Pasting a message into /verify is a lot easier for people than installing GnuPG and verifying it themselves. Still faster and more user friendly even if they already have GnuPG installed.
Offsite backups. I use duplicity to back up my ownCloud servers data directory to my kbfs private directory. There's not a lot of free storage from kbfs, but I don't need much.
[edit] Otherwise, I haven't really found a use for it since setting it up. Would probably be really useful if a tonne of people used PGP, but they don't.
I use keybase.pub to host a whole hugo [1] site. It was very easy to put it together. Updating it is just a hugo + rsync to my keybase public folder.
I also stash some dotfiles in my private folder, and it's extremely handy for sharing signal desktop client safety numbers with other crypto minded friends. I use it for my ssh public keys as well.
I've also used it for snippets with coworkers (secrets or no, it's really nice to be able to sent python /keybase/private/foo,bar/test.py in a chat window, and it can be directly pasted without needing to share the script, or relocate the paths in the command.
I feel like I've naturally developed tons of ways of using it at this point. I'll probably come to depend on it, soon enough.
My previous company was looking into using it as a place to store the app's public key for that user and find other users of the app (with their public keys) while being able to verify them.
At the time, Keybase didn't have the appropriate APIs to allow third-party integration like that. I haven't checked if anything happened on that front since.
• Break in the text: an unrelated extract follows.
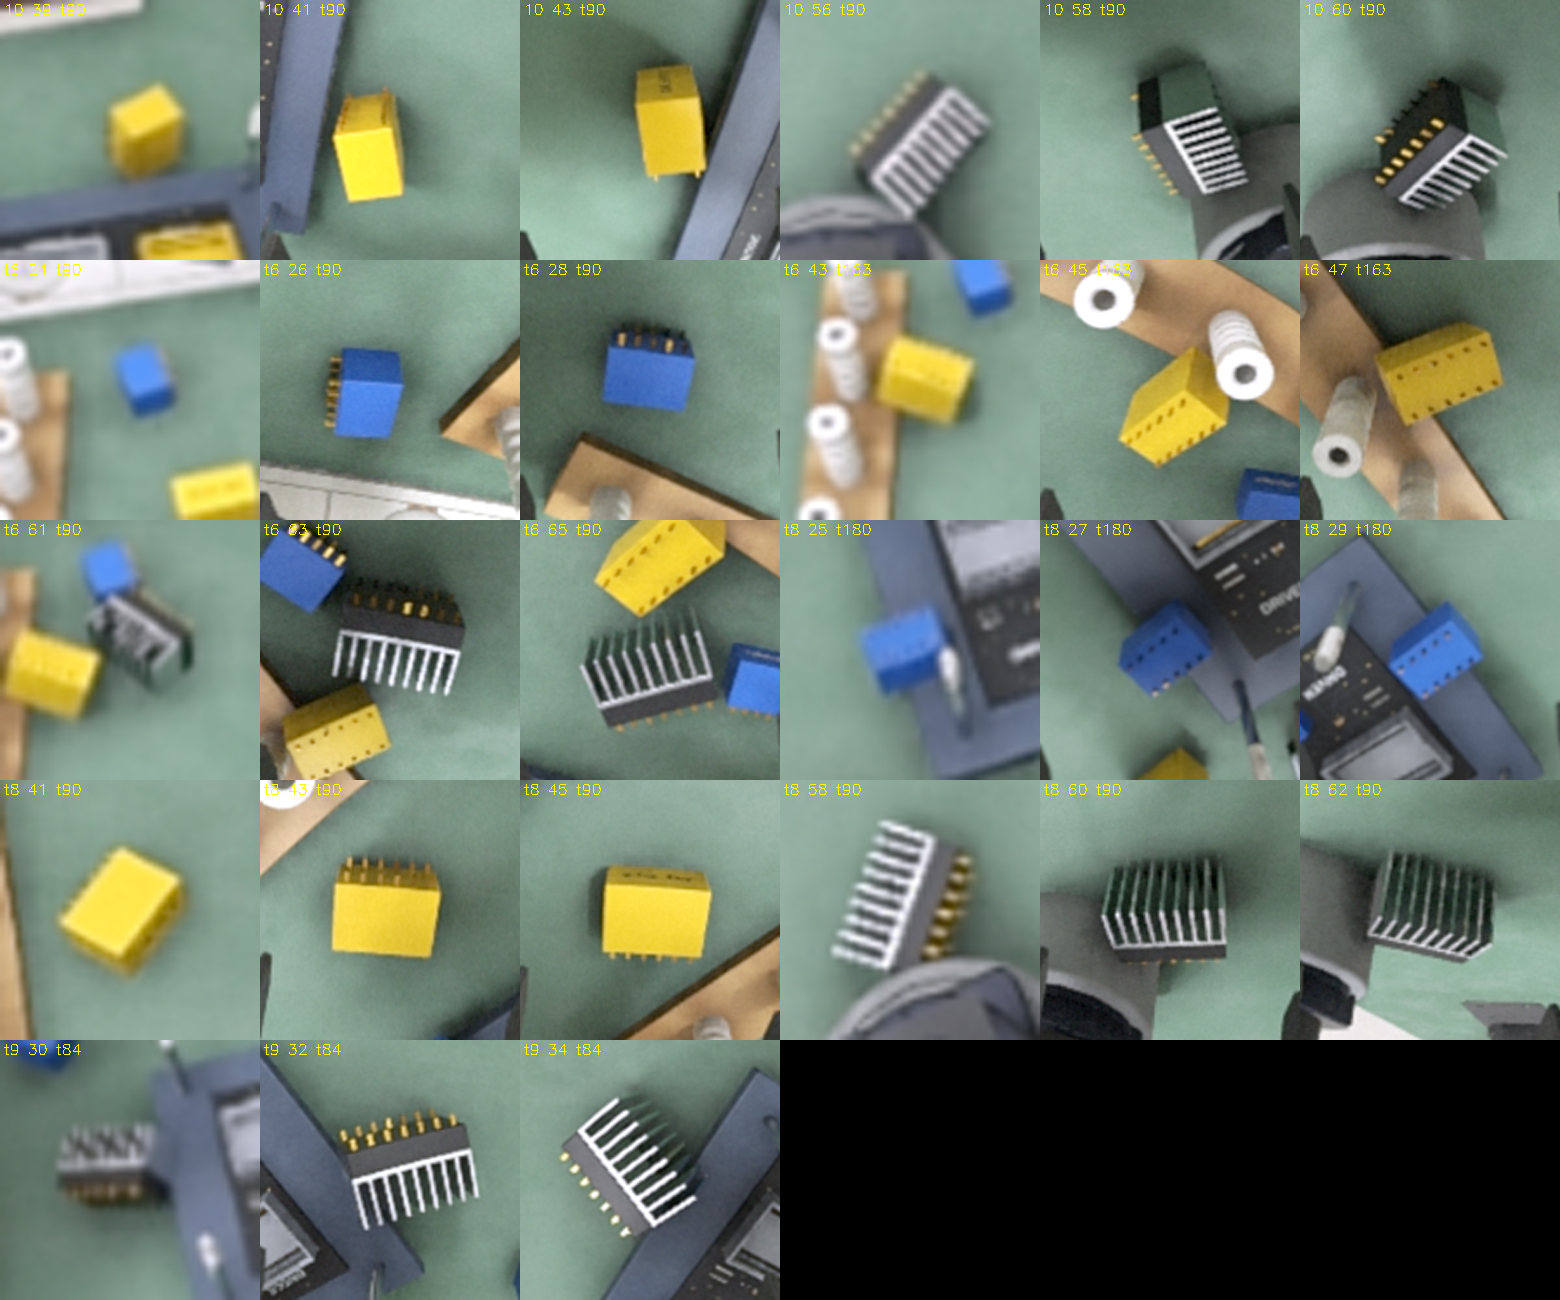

Not OP, but there are all these places that are tied quite strongly to my identity. Why not tie my PGP key to them in an explicit and centralized manner.
you shouldn't put your private key in the cloud..? ..or maybe it is considered acceptable these days? theoretically--if you put your private key in cloud, and you pass the passphrase you give everything to the man in the middle for decrypting, but also give them the possibility to impersonating you.
The private key can be stored in the cloud but is decrypted client-side with JS. If you have nefarious JS running (like from some evil extension), there is a risk, but there is not the opportunity for man-in-the-middle.
it's only secure if you can ensure that no one has tampered with your keys. if your keys are generated behind a service like this, how can you know that you are safe?
Not the parent, but a major issue with it is, it's slow.
mike@snake:/keybase/public/mickeyc$ time ls
index.html
real 0m1.156s
user 0m0.000s
sys 0m0.000s
mike@snake
The current client is not a syncing client like Dropbox/ownCloud, it's a network fs client.
I don't know if the slowness is due to the requirement to access the network, or the crypto, or whatever, but it will remain a toy unless they do something about it.
I understand it's very much a beta though, so that's ok.